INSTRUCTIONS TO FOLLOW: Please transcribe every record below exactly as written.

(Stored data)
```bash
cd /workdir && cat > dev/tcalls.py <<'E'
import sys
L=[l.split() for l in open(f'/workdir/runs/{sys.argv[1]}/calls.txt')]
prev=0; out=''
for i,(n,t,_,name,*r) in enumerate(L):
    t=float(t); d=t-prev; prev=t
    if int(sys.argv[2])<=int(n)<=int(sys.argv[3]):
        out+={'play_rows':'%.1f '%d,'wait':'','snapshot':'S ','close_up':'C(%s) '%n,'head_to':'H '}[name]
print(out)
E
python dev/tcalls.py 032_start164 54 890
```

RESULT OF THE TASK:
```bash
cd /workdir && cat > dev/tcalls.py <<'E'
import sys
L=[l.split() for l in open(f'/workdir/runs/{sys.argv[1]}/calls.txt')]
prev=0; out=''
for i,(n,t,_,name,*r) in enumerate(L):
    t=float(t); d=t-prev; prev=t
    if int(sys.argv[2])<=int(n)<=int(sys.argv[3]):
        out+={'play_rows':'%.1f '%d,'wait':'','snapshot':'S ','close_up':'C(%s) '%n,'head_to':'H '}[name]
print(out)
E
python dev/tcalls.py 032_start164 54 890
```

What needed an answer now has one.